Finding your people isn't just that you like the same songs, although you might
or that eat the same foods although you might,
or that you
want the same things in life.
It's less about affinities toward preferences
and more about a feeling.
The closest way I could describe it is like a groove.
It's like that point in the evening in a concert
where all the popular songs have been worn away
and you're a little bit tired and wondering if you're gonna head home,
and all of a sudden it's the song you've been looking for
and you feel it in your whole body and then everybody's moving.
It's a feeling.
Sometimes I feel it less with individual people and more with whole groups of people, like at
That evening concert
under the Twinkle Lights,
under the moonlight, when the beat is so blue that you feel joyful
and so does everybody else.
It's a wink from an elder with a hat pulled over one eye
and flip-flops, even though it's cold
and they wink at you and you know they see you
and you let them see you.
It's the child running up to you
that belongs to the parents who don't know you and they apologize,
but you have a moment with the child where there's an understanding.
It's this moment
as I'm recording this,
as an unbelievably huge and gorgeous white bird flies over my head
and reminds me
this is my people.
My people aren't just people.
My people are birds.
My people are tigers I've never met.
Of course, they're not people,
but at the same time, when I look at them,
I see myself in them.
It's something from the wild.
It's a remembrance of a time
before this time
it's a call to belonging to something bigger than neighborhood and fashion sense,
and which apps you're a part of in community
and which things you like from everybody else.
It's a call to
a feeling.
It's a feeling that I don't know if anyone on this planet ever escapes
because somehow we're always looking for it.

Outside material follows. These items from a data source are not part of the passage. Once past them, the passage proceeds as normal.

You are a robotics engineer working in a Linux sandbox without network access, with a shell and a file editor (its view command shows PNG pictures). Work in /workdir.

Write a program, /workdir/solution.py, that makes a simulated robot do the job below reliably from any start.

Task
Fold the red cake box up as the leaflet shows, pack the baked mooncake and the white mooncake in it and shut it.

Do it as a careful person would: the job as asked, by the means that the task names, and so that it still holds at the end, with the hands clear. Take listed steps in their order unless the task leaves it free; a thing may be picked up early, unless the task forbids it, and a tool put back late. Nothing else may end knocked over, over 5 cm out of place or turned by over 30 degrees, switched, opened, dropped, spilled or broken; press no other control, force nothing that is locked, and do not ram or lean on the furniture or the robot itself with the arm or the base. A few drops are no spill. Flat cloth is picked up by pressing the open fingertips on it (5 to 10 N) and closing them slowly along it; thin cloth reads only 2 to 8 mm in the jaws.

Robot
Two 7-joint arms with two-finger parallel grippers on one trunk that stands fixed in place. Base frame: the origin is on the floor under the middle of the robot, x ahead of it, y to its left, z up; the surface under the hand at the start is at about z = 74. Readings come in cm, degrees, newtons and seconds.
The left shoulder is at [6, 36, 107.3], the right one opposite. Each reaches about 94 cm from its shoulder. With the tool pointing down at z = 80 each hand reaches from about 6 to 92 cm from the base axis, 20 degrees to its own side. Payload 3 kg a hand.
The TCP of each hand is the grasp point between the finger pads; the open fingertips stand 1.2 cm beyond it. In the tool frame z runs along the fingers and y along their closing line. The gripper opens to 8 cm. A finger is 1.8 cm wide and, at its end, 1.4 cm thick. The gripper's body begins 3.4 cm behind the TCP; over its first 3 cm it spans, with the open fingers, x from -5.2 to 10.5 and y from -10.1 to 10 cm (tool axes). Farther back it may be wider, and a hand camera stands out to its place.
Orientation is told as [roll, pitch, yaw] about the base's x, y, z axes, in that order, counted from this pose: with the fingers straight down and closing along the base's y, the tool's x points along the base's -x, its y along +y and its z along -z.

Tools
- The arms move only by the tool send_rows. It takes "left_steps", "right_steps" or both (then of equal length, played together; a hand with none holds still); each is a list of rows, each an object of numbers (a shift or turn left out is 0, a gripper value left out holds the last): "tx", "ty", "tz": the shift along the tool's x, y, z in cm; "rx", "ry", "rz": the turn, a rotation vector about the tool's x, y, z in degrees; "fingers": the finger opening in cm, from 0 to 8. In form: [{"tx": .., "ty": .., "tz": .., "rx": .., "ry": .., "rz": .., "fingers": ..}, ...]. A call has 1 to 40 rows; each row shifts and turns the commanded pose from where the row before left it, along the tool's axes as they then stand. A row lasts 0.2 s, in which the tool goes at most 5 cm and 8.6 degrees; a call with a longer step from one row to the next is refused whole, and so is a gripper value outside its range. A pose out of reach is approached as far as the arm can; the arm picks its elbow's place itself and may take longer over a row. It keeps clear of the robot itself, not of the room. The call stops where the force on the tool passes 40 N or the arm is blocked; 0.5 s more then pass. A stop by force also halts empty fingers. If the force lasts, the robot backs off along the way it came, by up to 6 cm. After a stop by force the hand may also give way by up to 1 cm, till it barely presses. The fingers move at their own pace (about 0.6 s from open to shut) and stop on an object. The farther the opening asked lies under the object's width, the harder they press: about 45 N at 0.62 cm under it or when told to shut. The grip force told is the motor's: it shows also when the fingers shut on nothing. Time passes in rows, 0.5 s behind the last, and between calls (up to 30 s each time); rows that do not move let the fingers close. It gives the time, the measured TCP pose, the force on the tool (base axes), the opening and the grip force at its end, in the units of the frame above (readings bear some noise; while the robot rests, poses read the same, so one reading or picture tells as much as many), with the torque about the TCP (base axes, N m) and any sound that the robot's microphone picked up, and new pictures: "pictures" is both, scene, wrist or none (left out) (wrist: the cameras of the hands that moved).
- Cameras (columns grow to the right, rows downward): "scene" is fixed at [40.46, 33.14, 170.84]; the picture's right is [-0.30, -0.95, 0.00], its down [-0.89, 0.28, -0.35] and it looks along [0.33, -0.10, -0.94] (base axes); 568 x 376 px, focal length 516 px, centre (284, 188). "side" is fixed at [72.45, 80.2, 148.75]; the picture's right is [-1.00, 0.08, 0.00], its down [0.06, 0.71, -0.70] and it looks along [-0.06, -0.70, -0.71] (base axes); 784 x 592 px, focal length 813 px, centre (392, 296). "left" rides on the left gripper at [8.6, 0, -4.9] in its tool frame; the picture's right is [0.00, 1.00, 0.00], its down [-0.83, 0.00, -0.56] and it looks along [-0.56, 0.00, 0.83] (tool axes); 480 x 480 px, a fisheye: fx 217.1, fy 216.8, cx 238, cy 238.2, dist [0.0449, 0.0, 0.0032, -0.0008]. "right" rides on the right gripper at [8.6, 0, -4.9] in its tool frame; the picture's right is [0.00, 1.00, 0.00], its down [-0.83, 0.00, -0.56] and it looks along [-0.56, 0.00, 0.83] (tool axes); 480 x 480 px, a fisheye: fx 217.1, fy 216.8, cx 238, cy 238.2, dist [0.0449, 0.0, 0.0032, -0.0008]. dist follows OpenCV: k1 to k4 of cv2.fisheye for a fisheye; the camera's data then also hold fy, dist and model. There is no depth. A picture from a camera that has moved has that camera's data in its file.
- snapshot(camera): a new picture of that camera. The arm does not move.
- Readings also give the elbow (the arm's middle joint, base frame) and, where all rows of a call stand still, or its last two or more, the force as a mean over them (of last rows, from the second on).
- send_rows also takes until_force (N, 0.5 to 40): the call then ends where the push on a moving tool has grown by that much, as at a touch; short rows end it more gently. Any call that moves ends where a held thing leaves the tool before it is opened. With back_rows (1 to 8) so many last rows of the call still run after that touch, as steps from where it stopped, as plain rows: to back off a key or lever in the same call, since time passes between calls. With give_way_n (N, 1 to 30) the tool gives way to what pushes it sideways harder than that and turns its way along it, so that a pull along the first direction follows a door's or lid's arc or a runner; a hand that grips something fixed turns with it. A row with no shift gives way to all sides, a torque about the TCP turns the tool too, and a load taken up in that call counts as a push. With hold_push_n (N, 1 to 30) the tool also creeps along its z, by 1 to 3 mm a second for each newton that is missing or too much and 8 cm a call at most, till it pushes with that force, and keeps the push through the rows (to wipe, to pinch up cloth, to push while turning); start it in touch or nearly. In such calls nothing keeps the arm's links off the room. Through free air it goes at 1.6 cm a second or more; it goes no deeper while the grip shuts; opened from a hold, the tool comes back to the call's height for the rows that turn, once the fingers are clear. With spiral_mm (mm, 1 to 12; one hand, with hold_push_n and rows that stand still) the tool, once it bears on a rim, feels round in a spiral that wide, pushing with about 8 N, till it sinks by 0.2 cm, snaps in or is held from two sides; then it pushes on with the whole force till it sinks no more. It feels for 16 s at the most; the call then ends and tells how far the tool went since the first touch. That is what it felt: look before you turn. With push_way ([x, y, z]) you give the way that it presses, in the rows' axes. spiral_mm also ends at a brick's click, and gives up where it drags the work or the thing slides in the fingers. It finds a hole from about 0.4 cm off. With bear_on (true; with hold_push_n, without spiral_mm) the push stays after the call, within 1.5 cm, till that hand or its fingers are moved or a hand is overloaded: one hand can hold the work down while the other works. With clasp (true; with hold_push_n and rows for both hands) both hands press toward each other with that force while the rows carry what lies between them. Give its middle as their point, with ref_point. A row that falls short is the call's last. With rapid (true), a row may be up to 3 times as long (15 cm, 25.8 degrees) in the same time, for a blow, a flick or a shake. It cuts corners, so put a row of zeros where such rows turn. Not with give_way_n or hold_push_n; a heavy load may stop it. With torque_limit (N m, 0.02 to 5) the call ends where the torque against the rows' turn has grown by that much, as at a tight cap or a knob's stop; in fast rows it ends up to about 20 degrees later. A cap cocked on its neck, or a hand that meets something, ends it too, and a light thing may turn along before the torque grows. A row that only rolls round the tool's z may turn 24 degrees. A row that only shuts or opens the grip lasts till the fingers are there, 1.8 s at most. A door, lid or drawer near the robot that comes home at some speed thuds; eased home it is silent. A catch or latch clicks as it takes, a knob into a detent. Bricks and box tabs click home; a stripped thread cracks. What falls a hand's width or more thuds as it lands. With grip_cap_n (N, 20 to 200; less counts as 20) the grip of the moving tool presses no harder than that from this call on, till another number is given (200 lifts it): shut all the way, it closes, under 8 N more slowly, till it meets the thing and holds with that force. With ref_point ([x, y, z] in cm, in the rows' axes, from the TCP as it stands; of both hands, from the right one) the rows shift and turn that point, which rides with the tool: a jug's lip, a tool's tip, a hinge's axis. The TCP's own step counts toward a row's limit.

We think it's a place because we've just been traveling for so long and sometimes you find it in a place
like when I think about the Bay Area,
I think I'm a child of the Bay. It's my place and I like visiting other places,
but as soon as I smell the salty sea of San Francisco and see the golden gates, I know that's my place.
That doesn't mean everybody there is my people,
but I see my people there all the time
and we say hello. As we pass by on the streets,
we share pleasantries and what I really wanna do is say,
I see you.
I've missed you.
I'm sorry about your father,
your mother.
I heard about your child,
your work.
How's the hip,
the foot,
the hand,
the finances.
How are you feeling about
what's been coming out around here,
about the stories that have been told about us, about you,
about the evolution of the species
or not
finding your people
I'd love to say is an easy thing,
but it isn't always so easy
Sometimes
at the festivals when the rainbow flags are flying
and the tie dye is dancing
and the corn is piping hot
and the barbecue smells so good
and you've never been hungrier in your life
and suddenly everybody's dancing
and you're like, yeah, my people.
Sometimes in church
when the soloist is riffing
in a way
that nobody expected and everybody's in an
ecstatic cascade of delight
and you're like, yeah,
that feeling,
that's a feeling of belonging to a people, but also to a song
and a place
and a space.
I remember that feeling from the first time
I went to Glide church
and the choir started coming down the aisle and their tie-dye robes singing,
“Celebrate good times - Come on. There's a party going on right here, a celebration…”
and I started crying.
My people
Looking for your people
is a favorite pastime
of our species at this time
because you're looking for someone
who sees you and has the capacity to see you,
and that's one of the issues with finding your people
is you need people with similar capacities.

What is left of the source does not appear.